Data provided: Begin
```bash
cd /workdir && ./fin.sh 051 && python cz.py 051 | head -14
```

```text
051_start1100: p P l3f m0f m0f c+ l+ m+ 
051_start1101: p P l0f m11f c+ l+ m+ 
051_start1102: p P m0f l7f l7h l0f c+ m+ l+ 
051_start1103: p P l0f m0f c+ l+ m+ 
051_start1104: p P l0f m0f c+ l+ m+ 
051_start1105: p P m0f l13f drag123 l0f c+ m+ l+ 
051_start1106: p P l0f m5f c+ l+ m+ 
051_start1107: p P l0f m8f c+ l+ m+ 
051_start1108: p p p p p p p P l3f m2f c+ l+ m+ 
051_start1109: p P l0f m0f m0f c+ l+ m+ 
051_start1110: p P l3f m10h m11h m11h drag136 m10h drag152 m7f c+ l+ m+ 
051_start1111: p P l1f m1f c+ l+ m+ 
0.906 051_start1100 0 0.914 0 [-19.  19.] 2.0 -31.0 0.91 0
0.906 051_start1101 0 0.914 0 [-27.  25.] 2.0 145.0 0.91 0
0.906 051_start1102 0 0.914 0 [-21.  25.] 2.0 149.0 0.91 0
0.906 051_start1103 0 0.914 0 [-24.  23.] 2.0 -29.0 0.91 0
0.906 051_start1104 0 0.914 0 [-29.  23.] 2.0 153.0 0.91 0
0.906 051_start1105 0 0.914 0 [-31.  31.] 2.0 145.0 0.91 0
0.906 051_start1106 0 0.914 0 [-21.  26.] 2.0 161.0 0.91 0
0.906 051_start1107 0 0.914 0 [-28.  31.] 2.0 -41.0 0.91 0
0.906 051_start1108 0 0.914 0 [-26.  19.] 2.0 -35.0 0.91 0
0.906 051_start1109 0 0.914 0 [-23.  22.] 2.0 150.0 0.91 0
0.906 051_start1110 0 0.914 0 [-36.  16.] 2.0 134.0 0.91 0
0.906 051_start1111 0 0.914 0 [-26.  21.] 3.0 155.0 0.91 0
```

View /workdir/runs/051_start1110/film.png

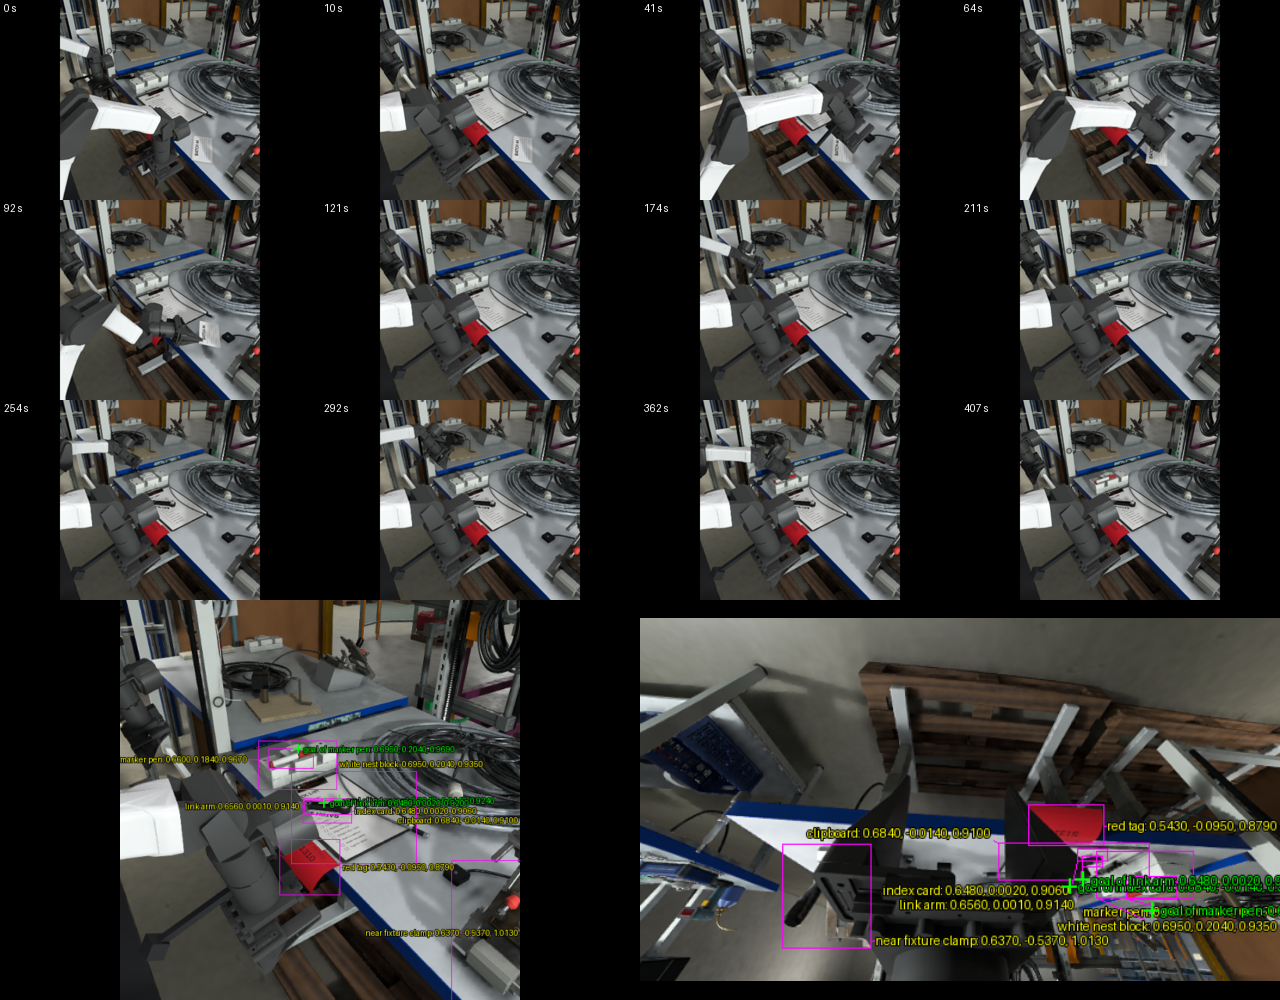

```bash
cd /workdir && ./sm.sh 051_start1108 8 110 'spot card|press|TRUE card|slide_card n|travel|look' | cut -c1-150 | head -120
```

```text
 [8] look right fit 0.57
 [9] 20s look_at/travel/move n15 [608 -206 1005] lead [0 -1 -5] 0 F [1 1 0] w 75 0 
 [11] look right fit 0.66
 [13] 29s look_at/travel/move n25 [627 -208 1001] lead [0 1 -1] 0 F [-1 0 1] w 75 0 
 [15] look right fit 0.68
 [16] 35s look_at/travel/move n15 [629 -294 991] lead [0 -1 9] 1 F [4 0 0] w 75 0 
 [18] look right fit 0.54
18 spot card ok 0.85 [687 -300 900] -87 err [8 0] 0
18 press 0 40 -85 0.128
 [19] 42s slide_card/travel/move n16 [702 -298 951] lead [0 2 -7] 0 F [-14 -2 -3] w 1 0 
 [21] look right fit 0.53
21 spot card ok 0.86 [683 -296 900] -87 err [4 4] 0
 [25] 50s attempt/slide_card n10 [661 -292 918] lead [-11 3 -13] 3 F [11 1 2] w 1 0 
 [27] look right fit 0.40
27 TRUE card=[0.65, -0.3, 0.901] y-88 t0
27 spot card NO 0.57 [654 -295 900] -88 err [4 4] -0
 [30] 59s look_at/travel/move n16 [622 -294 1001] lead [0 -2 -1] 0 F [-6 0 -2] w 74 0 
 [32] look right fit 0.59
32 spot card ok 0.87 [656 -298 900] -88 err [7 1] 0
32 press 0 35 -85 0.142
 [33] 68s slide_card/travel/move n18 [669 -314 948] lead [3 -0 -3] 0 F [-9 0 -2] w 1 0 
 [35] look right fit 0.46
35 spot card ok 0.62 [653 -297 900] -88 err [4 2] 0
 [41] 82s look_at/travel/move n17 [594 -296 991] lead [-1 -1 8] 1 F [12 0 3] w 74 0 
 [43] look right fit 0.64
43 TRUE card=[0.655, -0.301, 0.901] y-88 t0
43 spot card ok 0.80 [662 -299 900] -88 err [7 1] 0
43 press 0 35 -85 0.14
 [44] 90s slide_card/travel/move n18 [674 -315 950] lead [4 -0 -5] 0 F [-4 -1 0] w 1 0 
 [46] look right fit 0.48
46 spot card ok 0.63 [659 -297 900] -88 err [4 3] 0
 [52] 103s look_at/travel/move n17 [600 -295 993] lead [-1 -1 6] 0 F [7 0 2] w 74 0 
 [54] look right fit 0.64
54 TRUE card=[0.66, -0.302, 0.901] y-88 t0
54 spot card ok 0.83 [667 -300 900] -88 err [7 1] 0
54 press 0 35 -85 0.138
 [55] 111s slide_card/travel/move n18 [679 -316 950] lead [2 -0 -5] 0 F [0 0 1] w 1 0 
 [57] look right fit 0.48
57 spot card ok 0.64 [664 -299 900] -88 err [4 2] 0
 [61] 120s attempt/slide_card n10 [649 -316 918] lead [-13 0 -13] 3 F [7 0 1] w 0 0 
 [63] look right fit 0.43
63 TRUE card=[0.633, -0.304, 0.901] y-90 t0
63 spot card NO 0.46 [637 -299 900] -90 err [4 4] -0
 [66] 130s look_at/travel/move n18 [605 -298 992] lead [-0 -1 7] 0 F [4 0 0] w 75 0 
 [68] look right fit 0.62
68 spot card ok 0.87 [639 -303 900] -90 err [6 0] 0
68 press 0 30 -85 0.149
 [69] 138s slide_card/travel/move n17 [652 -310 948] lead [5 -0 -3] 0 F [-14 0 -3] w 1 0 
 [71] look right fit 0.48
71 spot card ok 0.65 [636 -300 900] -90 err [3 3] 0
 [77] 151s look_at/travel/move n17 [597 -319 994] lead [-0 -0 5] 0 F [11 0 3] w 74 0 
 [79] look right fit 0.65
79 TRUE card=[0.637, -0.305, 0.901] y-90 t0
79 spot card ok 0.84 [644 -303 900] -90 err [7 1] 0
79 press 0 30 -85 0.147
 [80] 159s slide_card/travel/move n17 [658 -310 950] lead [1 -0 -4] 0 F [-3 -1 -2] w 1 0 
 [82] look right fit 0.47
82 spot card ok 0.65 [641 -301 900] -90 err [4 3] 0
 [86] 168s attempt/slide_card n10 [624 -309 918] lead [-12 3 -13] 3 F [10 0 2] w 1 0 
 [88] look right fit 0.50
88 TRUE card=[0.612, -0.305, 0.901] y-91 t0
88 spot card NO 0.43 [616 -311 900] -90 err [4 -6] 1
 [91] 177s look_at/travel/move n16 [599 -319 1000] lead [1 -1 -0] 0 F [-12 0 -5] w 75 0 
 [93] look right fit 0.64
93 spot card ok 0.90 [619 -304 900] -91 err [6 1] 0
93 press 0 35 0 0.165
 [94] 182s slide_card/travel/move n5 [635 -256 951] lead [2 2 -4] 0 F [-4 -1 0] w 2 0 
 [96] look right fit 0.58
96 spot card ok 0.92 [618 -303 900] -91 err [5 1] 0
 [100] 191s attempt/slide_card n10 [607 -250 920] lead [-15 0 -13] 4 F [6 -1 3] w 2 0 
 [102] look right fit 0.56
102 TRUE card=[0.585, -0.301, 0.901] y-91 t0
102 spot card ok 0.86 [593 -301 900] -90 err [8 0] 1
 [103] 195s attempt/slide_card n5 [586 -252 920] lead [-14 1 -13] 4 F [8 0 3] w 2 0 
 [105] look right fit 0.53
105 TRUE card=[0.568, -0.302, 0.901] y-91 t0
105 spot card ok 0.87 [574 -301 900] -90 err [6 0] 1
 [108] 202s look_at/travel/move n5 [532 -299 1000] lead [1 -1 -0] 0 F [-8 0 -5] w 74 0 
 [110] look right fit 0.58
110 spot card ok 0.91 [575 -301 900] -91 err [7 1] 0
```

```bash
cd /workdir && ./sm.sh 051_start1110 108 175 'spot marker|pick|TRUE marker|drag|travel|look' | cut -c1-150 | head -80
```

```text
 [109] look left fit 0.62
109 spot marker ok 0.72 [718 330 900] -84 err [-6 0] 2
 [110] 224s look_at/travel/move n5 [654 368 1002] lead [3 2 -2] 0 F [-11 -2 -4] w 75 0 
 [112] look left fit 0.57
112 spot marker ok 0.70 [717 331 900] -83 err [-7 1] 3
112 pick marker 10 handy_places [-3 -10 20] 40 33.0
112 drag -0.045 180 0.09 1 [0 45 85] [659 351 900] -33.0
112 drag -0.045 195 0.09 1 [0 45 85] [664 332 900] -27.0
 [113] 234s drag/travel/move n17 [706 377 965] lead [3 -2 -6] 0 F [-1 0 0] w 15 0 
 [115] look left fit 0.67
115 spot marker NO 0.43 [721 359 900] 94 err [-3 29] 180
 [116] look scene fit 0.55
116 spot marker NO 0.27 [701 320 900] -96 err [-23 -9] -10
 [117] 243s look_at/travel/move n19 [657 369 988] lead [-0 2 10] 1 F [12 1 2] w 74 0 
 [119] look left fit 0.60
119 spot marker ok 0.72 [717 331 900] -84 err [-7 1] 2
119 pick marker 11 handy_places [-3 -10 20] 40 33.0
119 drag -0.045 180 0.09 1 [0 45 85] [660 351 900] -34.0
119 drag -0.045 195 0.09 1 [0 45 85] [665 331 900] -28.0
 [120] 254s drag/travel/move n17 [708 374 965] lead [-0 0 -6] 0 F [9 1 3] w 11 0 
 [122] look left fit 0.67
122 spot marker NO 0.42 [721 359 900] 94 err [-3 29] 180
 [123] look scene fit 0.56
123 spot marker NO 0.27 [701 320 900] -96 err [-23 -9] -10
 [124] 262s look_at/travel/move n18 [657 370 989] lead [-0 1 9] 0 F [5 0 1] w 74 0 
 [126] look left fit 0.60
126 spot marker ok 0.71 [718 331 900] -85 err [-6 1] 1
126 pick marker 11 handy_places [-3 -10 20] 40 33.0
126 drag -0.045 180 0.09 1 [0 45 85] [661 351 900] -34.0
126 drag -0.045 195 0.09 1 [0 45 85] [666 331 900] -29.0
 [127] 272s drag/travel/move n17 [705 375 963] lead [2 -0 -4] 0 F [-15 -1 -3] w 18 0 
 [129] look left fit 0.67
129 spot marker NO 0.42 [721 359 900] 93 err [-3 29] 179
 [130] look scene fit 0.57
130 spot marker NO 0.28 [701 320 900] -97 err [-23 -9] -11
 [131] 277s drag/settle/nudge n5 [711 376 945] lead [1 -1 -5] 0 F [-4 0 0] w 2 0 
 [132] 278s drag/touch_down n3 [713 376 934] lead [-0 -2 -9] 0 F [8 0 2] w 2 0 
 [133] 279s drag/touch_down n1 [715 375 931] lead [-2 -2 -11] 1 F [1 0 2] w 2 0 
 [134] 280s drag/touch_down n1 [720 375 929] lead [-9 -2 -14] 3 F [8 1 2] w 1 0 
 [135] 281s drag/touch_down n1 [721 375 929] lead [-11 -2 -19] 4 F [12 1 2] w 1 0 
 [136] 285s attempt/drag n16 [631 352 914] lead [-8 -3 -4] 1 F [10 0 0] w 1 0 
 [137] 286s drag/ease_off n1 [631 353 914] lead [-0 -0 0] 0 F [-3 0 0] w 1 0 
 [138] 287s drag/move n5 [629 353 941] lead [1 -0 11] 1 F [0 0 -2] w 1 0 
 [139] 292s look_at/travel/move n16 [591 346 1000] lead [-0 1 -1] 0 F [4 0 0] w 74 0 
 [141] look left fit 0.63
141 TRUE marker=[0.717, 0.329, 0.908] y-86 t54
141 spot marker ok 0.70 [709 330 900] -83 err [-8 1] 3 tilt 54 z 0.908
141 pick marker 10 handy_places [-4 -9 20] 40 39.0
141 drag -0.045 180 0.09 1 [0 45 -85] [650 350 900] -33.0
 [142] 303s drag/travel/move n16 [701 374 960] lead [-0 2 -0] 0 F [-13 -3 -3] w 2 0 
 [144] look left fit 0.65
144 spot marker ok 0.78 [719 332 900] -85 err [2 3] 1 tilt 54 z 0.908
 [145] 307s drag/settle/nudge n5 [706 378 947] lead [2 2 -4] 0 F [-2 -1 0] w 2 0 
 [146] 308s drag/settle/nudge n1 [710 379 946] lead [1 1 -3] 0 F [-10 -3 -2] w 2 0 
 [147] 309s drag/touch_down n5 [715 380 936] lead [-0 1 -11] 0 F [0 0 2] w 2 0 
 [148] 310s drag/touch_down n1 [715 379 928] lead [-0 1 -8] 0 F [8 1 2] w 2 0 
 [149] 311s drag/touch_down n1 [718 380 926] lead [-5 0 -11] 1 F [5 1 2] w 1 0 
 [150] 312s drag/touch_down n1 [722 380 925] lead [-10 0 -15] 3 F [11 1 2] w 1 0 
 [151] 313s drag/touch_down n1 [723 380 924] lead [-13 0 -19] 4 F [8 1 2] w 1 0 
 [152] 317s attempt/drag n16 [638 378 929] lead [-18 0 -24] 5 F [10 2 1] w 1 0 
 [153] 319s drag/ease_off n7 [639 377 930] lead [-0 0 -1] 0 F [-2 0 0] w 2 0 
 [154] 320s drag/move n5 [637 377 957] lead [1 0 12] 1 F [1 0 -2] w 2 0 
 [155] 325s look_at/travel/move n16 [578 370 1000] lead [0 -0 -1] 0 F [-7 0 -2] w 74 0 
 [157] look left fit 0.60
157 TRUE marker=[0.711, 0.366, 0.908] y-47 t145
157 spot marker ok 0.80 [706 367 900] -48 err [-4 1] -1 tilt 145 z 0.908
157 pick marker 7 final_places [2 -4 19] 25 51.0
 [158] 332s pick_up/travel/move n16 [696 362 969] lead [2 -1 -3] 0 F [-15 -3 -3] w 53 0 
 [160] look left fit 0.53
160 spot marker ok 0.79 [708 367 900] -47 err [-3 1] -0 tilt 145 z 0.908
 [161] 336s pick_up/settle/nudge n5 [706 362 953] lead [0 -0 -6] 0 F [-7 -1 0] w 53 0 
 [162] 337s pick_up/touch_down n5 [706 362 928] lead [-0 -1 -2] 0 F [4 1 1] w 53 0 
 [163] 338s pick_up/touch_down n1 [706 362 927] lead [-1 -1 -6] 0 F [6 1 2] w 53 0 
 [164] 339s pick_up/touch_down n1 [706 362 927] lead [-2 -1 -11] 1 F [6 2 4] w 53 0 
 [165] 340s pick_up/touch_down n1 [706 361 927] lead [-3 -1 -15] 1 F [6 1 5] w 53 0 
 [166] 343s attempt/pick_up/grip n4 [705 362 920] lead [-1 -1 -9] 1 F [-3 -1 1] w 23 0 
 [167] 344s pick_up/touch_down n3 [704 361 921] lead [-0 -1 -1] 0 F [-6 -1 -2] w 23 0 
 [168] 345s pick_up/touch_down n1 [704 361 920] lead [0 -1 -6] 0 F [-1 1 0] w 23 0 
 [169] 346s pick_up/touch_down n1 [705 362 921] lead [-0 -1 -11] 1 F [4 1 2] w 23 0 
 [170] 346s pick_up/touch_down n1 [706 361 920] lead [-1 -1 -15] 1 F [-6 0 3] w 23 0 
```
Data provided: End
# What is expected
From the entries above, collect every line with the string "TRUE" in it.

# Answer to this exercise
cd /workdir && ./sm.sh 051_start1108 8 110 'spot card|press|TRUE card|slide_card n|travel|look' | cut -c1-150 | head -120
27 TRUE card=[0.65, -0.3, 0.901] y-88 t0
43 TRUE card=[0.655, -0.301, 0.901] y-88 t0
54 TRUE card=[0.66, -0.302, 0.901] y-88 t0
63 TRUE card=[0.633, -0.304, 0.901] y-90 t0
79 TRUE card=[0.637, -0.305, 0.901] y-90 t0
88 TRUE card=[0.612, -0.305, 0.901] y-91 t0
102 TRUE card=[0.585, -0.301, 0.901] y-91 t0
105 TRUE card=[0.568, -0.302, 0.901] y-91 t0
cd /workdir && ./sm.sh 051_start1110 108 175 'spot marker|pick|TRUE marker|drag|travel|look' | cut -c1-150 | head -80
141 TRUE marker=[0.717, 0.329, 0.908] y-86 t54
157 TRUE marker=[0.711, 0.366, 0.908] y-47 t145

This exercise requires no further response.